You really believe the spin the media puts on this stuff? It's easy to see she was standing too close to the edge. Not her fault for getting pushed, but she could have prevented it by not standing so close. Everybody should be free to stand as close to a 800,000lb vehicle moving at 50km/h without harm, but why do so? Why take that risk with your personal safety? Just to be the first one on to get that coveted seat covered in stale urine?

 

2 lawyers, $1M lawsuit, how much will she end up with after costs? Not worth it.

Careful. As we discussed over in Streetcar News, streetcars on The Queensway have to crawl through the intersection because some cars might turn--illegally and against the signals--into their path. Rather than saying "they should have not turned, their left turn signal was red!" the TTC put in operational limitations on the streetcars.

A smart lawyer would quote that subway trains are "800,000 lb vehicles travelling at 50 km/h" when they enter the station.
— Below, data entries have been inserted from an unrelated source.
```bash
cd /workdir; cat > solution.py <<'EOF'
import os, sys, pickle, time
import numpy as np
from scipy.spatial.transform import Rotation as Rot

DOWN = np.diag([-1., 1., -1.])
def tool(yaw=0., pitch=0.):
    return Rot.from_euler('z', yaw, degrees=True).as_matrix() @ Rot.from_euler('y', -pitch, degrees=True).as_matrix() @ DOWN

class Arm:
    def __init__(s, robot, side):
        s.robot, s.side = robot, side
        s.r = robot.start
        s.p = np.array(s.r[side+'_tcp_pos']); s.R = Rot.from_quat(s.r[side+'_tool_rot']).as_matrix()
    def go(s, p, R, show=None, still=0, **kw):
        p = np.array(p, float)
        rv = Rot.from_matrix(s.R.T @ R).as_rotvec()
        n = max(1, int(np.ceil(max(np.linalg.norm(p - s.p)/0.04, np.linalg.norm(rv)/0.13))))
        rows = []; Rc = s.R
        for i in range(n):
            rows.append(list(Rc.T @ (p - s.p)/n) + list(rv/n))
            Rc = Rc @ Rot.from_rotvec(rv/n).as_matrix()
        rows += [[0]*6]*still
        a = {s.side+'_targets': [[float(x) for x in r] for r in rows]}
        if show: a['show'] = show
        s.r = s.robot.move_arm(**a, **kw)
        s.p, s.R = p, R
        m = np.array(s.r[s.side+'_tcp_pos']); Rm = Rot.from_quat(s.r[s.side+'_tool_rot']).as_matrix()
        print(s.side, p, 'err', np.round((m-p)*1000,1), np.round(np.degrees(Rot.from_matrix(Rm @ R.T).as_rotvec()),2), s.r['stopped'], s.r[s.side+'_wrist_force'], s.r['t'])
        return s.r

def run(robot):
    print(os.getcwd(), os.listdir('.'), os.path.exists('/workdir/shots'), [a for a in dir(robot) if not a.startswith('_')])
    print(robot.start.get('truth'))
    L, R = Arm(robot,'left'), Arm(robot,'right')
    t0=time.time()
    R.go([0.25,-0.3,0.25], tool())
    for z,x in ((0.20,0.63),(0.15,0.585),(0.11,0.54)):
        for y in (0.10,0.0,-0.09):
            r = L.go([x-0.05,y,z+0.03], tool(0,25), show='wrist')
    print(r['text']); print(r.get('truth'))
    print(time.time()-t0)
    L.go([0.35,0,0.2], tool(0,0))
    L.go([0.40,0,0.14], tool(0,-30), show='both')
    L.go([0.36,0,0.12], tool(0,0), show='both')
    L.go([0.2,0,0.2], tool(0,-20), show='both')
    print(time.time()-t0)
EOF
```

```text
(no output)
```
Then they dredge up some pictures of overcrowded platforms. BlogTO is a good source. Here is an actual article on safety concerns over overcrowded platforms: Crowded subway platform shows TTC needs to do more to make transit safe (blogto.com)

Therefore, the TTC is negligent in not putting in operational limitations to make passengers on TTC platforms safe.

Settlement out of court.

Subways to enter all stations at max 10 km/h.

There you go.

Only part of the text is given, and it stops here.